Abstract
Multi-shot sequences generated by independent AI models exhibit systematic visual discontinuities — lighting drift, chromatic inconsistency, and character feature migration — that violate the perceptual contracts audiences have developed over a century of edited media. We formalize the problem of temporal coherence across generative boundaries, propose a taxonomy of inter-shot discontinuity types, and present a constraint-propagation framework that anchors visual identity parameters across independently generated clips.
Our approach treats each shot not as an isolated generation but as a node in a connected sequence; the look established early stays consistent in later shots without manual re-matching.
Taxonomy of Inter-Shot Discontinuities
Through systematic analysis of AI-generated multi-shot sequences, we identify four categories of visual discontinuity:
- Lighting drift: Intensity, direction, and color temperature of light sources shift between shots, creating impossible lighting continuity that trained viewers immediately detect.
- Chromatic inconsistency: Color palettes and white balance migrate between shots, producing sequences where the same scene appears to have been graded by different colorists.
- Character feature migration: Facial proportions, hair color, clothing details, and body proportions shift between shots — the identity drift problem addressed by our Continuity Lock research.
- Environment instability: Background elements, set dressing, and spatial relationships change between shots of the same scene.
The Constraint-Propagation Framework
Rather than treating each generation as independent, we model the sequence as a connected sequence, so the established look carries forward across shots:
- Color histogram anchoring: The first shot establishes the color distribution; subsequent shots are constrained to match.

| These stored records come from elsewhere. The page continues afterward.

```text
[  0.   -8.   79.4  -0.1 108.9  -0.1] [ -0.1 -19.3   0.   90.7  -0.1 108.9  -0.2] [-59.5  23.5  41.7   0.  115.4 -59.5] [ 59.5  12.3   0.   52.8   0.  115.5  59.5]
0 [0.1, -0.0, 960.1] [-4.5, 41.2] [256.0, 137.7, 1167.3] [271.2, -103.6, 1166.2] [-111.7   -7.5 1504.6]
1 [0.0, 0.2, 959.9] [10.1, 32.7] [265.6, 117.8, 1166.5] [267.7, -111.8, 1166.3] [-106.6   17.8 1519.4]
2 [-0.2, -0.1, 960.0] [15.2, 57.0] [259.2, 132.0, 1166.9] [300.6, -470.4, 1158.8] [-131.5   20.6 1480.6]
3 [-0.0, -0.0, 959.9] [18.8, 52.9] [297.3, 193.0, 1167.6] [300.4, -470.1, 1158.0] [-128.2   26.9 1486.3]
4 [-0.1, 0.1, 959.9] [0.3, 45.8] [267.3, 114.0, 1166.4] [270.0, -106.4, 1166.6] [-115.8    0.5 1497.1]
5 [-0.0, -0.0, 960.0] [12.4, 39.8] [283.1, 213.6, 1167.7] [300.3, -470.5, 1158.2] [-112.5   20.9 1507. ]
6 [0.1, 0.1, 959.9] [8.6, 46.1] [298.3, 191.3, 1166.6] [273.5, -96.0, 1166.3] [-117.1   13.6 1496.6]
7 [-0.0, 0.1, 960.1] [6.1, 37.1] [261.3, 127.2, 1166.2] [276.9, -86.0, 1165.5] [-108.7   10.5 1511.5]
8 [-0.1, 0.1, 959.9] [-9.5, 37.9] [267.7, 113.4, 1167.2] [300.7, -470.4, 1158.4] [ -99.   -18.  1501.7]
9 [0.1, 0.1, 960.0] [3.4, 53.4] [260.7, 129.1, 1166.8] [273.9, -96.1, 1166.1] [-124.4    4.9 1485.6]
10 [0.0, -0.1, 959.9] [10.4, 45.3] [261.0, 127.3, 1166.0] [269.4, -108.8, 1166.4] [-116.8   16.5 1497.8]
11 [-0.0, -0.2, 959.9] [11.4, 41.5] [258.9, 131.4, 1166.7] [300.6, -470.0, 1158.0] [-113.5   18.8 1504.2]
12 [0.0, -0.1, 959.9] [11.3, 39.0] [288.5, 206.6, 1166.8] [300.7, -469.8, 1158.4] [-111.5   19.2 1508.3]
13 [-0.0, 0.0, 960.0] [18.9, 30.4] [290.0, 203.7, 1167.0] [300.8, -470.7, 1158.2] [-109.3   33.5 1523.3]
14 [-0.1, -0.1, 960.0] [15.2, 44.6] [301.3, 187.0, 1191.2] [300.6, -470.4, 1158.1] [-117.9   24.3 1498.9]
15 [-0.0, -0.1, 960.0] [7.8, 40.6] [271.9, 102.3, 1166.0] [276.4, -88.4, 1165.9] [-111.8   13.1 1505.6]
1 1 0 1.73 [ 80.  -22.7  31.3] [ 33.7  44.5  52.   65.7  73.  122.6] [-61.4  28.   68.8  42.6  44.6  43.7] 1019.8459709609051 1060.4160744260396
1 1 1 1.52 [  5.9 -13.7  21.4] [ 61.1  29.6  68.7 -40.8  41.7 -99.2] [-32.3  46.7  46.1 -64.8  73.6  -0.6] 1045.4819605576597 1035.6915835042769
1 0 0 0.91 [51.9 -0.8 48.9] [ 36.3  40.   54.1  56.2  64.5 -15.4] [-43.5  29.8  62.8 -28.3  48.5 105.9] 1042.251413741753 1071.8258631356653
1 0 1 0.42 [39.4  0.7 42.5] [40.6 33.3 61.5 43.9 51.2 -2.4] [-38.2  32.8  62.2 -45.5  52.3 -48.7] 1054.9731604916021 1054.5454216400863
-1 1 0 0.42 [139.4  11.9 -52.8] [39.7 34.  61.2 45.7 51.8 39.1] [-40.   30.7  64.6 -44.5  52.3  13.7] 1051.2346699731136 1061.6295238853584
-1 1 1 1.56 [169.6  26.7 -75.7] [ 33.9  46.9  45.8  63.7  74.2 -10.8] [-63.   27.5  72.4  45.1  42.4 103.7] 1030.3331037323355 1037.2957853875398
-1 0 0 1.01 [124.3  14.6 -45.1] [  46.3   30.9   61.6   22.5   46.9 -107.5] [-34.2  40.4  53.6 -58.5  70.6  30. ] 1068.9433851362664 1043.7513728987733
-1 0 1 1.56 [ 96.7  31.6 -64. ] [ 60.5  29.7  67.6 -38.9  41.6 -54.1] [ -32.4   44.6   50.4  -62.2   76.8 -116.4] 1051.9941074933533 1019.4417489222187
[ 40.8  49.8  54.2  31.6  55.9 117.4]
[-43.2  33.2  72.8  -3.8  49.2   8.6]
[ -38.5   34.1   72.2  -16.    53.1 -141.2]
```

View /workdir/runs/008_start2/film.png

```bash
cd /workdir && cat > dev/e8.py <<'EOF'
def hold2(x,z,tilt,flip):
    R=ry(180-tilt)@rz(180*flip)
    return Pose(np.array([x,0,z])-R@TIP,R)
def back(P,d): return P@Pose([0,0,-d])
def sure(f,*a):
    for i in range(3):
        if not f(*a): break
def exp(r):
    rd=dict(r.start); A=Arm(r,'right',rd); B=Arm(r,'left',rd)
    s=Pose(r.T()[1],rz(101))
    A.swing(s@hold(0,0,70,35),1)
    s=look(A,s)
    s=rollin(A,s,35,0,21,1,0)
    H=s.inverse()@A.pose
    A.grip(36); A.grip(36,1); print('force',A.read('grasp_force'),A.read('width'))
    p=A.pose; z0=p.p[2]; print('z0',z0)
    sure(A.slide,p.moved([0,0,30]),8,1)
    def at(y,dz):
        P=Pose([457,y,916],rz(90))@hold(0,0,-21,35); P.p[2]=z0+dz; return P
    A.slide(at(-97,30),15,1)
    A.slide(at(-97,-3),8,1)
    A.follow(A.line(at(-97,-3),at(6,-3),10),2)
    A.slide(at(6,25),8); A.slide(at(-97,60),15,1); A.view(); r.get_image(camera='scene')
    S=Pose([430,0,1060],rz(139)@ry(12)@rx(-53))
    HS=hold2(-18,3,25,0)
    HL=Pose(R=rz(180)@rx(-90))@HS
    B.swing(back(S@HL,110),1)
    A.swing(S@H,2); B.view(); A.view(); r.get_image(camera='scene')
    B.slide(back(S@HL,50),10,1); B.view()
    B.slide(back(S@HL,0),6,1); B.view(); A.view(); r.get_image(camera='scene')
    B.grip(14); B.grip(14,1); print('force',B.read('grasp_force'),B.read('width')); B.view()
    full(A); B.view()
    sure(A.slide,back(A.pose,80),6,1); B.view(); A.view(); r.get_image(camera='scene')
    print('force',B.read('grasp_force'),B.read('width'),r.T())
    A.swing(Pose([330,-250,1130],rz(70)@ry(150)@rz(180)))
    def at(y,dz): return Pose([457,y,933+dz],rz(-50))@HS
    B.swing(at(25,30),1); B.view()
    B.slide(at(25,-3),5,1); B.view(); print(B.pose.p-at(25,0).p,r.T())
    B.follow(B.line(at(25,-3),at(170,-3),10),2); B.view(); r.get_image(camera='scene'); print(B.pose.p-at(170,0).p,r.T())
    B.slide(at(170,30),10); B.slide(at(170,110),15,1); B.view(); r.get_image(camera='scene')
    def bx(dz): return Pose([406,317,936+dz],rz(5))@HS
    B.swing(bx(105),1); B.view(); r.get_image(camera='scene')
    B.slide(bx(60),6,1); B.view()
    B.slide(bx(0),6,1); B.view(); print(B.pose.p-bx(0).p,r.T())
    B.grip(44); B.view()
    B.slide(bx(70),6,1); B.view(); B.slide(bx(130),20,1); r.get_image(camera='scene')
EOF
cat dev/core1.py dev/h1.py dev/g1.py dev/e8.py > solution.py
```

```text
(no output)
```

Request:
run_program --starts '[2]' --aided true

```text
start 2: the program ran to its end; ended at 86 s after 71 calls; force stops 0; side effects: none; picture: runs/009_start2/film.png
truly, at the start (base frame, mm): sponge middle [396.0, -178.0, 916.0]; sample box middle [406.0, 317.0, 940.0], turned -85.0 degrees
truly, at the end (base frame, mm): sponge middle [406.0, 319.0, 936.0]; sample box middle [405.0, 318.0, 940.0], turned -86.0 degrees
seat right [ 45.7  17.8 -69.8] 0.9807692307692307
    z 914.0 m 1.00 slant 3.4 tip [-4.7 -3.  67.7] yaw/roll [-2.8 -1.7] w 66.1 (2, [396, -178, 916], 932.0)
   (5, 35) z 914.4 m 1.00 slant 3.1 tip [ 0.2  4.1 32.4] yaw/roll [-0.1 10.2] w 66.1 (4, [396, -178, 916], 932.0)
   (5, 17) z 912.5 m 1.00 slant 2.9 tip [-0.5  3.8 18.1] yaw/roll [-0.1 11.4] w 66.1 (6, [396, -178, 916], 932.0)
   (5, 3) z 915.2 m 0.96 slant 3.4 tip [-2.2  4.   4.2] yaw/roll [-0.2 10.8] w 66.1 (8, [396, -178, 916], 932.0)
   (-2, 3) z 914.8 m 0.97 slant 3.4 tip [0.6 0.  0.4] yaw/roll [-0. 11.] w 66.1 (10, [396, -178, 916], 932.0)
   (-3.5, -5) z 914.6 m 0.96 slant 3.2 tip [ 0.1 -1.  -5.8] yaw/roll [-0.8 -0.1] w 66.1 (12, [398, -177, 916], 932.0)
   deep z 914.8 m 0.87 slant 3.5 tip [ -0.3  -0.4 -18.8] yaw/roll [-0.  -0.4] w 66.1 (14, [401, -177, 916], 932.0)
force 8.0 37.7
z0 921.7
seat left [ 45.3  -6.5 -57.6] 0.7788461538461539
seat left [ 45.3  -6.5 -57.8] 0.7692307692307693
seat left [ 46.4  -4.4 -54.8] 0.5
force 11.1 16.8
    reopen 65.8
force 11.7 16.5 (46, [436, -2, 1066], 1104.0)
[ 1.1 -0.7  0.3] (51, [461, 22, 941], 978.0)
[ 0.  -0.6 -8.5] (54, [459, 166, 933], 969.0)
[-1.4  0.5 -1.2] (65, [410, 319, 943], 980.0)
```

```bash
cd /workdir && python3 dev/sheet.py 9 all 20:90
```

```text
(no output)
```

- Lighting vector propagation: Light direction, intensity, and quality are parameterized from the establishing shot and carried forward through coverage.
- Spatial proportion locking: The relative sizes and positions of key elements are anchored to prevent impossible scale shifts between angles.
- Texture signature persistence: Surface qualities and material properties are encoded and maintained across all shots in a scene.
Implementation Through Deterministic Controls
AIM Previz implements temporal coherence through its deterministic generation architecture. When a creator establishes look parameters — camera profile, lens, lighting mood, film stock, art style — these become project-level constraints that persist across all generations. Combined with Continuity Lock for character identity, this creates a multi-layered coherence system: style coherence (look parameters), identity coherence (character lock), and environmental coherence (spatial constraints).
Conclusion
Temporal coherence across generative boundaries is not an aesthetic luxury — it is the minimum requirement for AI-generated sequences to function as professional pre-visualization. By formalizing discontinuity types and implementing constraint-propagation across the generation pipeline, we bridge the gap between independent frame generation and the coherent visual storytelling that production demands.